On entend ici une musique de réserve, donc, d’humilité, de mystère, de tâtonnements, de hasards. Une musique du flottement, des possibles, des directions brouillées dans lesquelles est remarquable la concentration avec laquelle les musiciens s’écoutent pour faire progresser la musique par petites touches (Warren Street Setup, Dream Arch).

Jacob Anderskov, pianiste danois, a du beaucoup rêver cette musique avant de proposer à ses trois compagnons américains de l’incarner enfin. Chris Speed, à la clarinette et au saxophone, est impressionnant, d’un bout à l’autre de ce disque, de retenue, d’intériorité serait-on tenté de dire, et le son ample et étale qui le caractérise est ici beau comme jamais (Be Flat and Stay Flat). La section rythmique n’est pas en reste. Tout ce que jouent Gerald Cleaver (batterie) et Michael Formanek (contrebasse) est pertinent : il faut les écouter sur l’intro de Diamonds Are for Unreal People, relancer la machine, être partout à la fois, sans jamais s’imposer inutilement.

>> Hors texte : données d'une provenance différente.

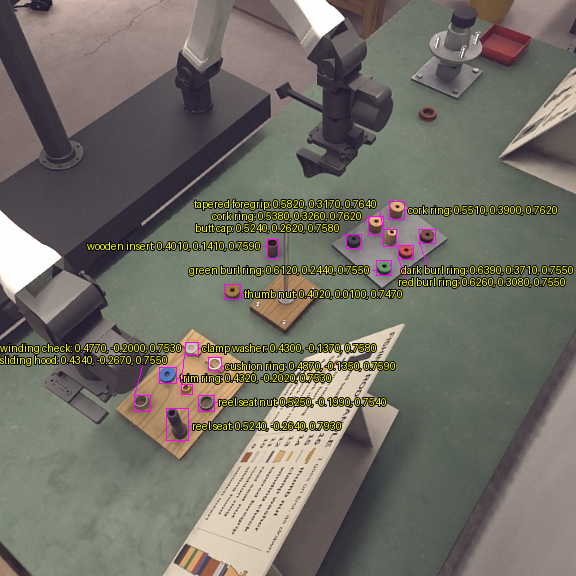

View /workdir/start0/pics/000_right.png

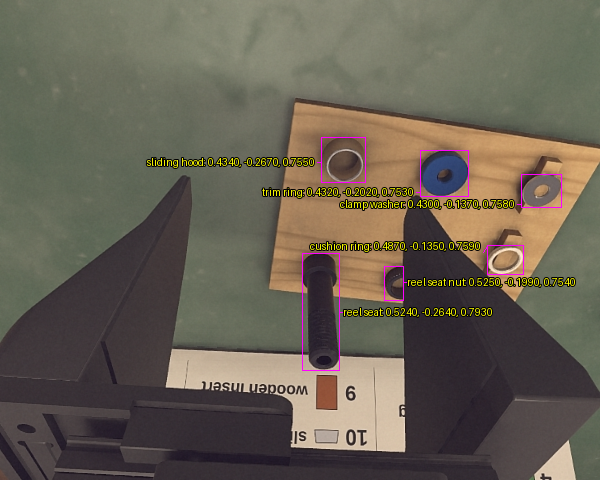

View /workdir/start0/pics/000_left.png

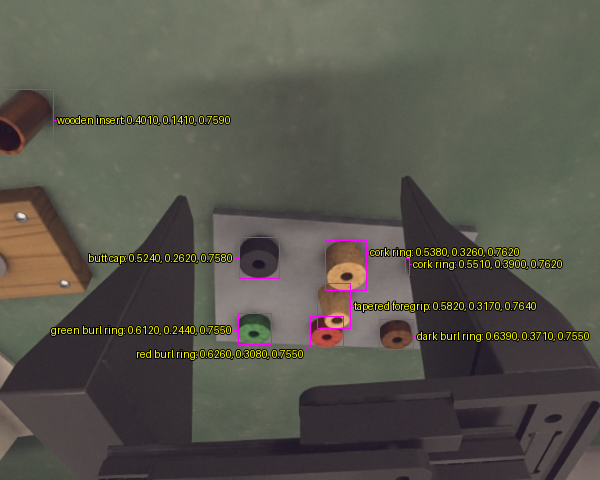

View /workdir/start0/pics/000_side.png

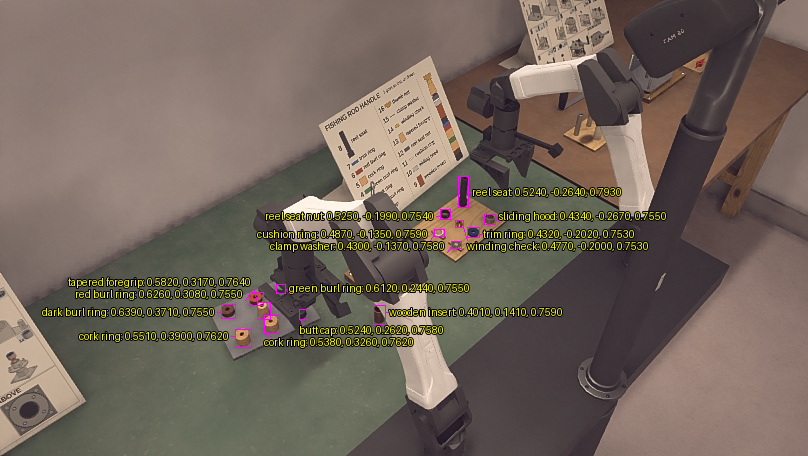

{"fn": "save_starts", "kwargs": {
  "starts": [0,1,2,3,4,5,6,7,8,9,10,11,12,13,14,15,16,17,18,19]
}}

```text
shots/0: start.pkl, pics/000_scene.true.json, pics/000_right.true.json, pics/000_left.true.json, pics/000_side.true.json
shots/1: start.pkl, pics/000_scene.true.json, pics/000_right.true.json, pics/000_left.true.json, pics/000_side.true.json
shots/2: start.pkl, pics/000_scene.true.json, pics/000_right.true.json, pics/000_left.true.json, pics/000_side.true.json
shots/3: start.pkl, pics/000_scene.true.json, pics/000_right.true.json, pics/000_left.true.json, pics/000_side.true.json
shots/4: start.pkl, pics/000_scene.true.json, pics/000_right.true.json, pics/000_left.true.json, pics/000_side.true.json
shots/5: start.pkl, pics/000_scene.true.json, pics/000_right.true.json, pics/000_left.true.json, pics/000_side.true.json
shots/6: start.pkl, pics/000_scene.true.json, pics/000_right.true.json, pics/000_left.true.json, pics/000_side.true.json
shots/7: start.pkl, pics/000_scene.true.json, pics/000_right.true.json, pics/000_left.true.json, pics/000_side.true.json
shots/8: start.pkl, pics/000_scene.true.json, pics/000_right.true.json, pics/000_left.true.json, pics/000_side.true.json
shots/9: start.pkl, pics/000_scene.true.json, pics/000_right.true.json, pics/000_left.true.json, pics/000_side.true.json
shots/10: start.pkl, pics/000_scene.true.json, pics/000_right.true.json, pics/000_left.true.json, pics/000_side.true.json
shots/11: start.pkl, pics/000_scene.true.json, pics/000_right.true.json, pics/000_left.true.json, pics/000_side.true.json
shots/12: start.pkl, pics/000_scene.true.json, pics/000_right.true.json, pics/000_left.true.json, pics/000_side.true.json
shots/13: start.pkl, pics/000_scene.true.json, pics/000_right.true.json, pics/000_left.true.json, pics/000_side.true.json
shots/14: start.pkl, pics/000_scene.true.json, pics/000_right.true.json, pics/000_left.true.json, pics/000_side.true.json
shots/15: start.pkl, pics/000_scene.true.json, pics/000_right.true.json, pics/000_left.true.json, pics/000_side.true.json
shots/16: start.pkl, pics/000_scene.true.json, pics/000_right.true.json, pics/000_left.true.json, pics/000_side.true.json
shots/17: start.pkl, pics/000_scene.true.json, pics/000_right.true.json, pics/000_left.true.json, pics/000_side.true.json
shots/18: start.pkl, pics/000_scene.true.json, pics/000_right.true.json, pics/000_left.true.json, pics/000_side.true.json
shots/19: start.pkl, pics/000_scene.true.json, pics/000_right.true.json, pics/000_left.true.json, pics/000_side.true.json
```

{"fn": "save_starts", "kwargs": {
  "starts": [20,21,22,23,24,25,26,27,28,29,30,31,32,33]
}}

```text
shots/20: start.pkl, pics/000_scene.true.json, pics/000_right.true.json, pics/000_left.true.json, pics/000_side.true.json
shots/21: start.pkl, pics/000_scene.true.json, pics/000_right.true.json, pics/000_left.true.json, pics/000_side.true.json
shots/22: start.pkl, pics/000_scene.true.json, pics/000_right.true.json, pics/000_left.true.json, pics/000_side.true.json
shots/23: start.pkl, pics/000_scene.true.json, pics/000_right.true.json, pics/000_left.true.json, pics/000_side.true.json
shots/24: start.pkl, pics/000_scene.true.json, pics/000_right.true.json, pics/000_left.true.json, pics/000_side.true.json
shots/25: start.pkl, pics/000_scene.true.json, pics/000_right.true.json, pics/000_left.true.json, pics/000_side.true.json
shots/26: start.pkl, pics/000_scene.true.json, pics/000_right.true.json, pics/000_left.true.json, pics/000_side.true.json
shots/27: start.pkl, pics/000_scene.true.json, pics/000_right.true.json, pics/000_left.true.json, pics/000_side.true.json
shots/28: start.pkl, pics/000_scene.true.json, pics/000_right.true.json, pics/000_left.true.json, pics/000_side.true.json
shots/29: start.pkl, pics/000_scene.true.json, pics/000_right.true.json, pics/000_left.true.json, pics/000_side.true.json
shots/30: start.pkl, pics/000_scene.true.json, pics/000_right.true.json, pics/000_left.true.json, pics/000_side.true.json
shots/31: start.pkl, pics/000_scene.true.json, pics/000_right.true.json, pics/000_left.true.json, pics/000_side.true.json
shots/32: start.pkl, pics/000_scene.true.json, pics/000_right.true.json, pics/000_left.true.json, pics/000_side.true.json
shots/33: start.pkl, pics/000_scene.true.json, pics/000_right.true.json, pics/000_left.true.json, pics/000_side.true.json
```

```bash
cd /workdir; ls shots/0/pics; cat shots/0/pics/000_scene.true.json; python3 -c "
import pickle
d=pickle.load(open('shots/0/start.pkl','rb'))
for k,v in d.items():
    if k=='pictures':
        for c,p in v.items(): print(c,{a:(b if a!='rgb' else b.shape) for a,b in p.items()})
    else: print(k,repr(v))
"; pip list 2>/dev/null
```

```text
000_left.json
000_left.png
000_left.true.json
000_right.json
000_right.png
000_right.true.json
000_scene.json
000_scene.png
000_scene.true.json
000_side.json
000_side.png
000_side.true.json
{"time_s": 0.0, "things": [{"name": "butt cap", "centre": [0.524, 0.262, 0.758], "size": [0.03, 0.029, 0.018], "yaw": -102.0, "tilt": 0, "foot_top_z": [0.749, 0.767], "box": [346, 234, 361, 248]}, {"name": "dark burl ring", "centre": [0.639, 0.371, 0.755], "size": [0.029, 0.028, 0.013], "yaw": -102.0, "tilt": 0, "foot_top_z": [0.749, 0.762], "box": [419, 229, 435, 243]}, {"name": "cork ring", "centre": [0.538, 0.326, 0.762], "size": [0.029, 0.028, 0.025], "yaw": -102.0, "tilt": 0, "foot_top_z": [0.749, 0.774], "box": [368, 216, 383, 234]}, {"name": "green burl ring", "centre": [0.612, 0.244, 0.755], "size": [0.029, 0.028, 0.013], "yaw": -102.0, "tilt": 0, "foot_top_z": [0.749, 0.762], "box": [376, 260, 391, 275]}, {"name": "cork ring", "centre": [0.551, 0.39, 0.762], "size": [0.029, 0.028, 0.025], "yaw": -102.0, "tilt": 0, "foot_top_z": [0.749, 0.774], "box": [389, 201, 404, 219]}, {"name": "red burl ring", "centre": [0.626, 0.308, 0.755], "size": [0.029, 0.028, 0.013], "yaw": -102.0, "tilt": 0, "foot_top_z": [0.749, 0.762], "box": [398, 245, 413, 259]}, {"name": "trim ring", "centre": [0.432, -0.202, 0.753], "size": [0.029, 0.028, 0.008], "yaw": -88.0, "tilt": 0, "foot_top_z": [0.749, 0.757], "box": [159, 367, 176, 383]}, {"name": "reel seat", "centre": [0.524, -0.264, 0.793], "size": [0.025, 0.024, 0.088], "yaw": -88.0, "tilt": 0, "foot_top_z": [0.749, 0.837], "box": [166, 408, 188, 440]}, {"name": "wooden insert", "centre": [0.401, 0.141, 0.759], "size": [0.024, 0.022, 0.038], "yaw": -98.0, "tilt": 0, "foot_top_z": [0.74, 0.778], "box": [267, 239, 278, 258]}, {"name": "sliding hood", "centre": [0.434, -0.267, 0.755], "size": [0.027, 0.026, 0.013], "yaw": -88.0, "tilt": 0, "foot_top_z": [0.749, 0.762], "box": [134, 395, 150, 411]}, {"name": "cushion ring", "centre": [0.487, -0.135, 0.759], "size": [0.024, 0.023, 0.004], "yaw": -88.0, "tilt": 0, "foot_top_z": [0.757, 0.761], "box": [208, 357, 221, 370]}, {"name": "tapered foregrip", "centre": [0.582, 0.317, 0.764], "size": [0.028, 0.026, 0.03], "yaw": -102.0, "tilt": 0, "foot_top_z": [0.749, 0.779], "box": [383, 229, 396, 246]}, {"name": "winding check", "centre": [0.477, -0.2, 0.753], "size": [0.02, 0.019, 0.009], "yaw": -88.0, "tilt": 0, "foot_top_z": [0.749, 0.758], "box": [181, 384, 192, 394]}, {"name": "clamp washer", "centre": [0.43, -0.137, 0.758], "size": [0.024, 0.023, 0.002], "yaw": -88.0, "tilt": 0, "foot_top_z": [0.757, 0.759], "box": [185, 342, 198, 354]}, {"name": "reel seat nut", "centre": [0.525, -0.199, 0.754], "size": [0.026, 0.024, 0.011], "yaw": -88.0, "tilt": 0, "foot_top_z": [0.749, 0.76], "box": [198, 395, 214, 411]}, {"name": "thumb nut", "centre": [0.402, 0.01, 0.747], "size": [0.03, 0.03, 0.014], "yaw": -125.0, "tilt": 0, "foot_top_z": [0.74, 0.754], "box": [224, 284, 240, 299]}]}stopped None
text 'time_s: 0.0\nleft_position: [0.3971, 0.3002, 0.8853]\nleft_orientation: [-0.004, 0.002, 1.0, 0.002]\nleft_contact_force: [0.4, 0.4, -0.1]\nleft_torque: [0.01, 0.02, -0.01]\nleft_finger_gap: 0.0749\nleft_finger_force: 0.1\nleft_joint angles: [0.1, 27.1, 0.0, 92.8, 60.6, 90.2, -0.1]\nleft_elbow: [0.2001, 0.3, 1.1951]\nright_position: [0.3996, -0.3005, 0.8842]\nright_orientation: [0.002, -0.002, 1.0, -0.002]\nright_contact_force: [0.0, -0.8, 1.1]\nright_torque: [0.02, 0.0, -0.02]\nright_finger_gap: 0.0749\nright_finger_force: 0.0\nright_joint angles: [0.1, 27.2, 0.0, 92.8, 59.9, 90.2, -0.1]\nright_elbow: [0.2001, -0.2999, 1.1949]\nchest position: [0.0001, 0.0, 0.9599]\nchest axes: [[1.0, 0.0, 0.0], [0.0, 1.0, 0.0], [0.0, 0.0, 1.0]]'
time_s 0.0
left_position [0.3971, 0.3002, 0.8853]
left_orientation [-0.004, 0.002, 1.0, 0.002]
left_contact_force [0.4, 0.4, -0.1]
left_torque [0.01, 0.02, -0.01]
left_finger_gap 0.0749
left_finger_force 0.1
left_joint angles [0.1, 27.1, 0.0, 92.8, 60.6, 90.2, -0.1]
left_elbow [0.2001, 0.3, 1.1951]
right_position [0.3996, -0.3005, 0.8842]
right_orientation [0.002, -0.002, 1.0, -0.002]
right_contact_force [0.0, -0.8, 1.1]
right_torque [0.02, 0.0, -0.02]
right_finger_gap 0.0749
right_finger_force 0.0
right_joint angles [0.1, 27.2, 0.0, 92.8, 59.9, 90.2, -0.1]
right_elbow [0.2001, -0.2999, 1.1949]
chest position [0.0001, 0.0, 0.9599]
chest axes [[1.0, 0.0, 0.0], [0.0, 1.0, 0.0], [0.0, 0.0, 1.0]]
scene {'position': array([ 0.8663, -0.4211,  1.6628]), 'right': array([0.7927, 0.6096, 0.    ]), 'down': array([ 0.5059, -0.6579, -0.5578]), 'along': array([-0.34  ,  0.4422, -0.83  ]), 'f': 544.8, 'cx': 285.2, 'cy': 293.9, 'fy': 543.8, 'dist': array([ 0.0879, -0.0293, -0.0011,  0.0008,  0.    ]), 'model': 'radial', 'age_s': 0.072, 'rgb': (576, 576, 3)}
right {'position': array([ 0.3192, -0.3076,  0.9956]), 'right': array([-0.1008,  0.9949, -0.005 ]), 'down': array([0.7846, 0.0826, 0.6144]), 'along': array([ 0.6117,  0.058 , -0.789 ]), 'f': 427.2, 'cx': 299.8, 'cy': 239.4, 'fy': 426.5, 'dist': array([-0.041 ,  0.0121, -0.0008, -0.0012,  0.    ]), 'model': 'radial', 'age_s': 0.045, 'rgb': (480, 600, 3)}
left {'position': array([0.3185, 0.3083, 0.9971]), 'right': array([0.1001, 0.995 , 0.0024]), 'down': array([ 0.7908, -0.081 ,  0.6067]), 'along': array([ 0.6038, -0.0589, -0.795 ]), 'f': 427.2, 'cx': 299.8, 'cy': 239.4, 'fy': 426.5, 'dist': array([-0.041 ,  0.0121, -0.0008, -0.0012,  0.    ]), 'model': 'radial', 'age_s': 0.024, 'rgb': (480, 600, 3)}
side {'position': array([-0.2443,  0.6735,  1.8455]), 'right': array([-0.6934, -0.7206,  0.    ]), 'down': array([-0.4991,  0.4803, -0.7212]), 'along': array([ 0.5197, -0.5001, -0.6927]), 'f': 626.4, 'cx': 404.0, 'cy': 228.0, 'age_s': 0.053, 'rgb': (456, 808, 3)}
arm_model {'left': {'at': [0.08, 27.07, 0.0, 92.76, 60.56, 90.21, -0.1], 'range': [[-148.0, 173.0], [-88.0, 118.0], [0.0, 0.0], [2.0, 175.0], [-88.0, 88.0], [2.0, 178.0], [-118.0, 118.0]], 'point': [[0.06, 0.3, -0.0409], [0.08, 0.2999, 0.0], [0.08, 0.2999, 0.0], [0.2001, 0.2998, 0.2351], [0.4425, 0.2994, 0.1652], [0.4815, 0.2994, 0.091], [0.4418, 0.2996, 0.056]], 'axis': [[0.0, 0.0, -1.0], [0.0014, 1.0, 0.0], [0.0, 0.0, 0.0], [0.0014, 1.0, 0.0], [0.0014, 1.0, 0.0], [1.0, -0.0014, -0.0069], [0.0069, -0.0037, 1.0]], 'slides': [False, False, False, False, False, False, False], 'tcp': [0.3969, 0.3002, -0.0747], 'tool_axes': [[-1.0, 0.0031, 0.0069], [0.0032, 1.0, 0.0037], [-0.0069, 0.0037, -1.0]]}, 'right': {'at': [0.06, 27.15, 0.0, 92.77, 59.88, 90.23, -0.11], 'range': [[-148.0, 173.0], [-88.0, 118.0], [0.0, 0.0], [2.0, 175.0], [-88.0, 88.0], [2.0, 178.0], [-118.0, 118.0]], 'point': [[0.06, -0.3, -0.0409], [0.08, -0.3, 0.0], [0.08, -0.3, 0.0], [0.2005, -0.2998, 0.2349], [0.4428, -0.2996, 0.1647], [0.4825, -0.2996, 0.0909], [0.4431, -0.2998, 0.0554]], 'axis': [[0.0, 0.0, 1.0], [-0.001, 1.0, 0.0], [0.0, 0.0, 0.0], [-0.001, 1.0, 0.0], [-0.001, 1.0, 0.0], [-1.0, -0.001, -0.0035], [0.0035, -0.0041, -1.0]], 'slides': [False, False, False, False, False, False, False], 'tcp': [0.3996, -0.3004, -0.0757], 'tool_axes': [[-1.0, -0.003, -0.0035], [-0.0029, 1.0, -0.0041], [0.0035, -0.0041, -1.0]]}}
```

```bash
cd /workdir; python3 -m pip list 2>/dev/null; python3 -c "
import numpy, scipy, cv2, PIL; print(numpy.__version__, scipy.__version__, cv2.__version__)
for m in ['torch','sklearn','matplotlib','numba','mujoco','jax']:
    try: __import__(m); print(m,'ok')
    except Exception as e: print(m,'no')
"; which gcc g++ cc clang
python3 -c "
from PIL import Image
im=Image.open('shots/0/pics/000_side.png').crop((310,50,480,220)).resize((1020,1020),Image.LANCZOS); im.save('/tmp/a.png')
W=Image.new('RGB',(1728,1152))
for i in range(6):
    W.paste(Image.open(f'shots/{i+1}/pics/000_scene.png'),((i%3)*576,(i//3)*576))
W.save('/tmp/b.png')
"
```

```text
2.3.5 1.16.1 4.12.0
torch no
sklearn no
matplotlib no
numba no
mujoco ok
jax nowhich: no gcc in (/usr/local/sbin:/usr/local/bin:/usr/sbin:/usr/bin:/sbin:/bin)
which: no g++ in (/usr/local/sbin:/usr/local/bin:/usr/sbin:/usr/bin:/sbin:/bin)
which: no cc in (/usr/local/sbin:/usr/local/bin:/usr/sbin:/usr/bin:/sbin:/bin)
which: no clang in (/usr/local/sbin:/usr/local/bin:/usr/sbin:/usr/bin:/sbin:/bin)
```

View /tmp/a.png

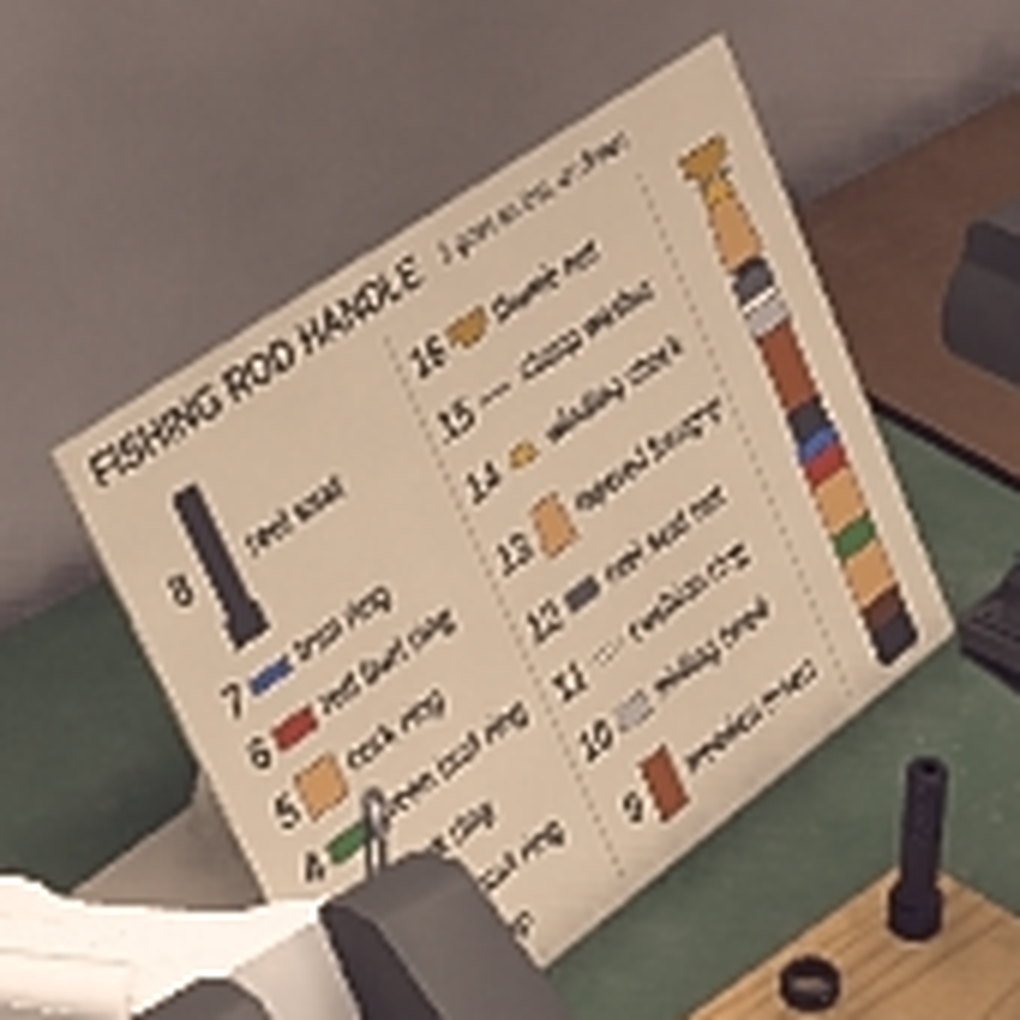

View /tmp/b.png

La prise de son et la production, supervisées par le pianiste lui-même, sont superbes et concourent à donner à ce disque son unité : pas de brillance mais une matité qui confère à l’ensemble une certaine aura, telle les lointaines lumières que l’on devine à travers un trop épais brouillard.

Jacob Anderskov : Agnostic Revelations (Ilk)
Enregistrement: 2009. Edition: 2010.
CD : 01/ Warren street setup  02/ Be flat and stay flat  03/ Pintxos for Varese  04/ Blue in the face  05/ Diamonds are for unreal people  06/ Solstice 2009  07/ Neuf  08/ Dream arch
Pierre Lemarchand © Le son du grisli


Charles Gayle : Our Souls (NoBusiness, 2009)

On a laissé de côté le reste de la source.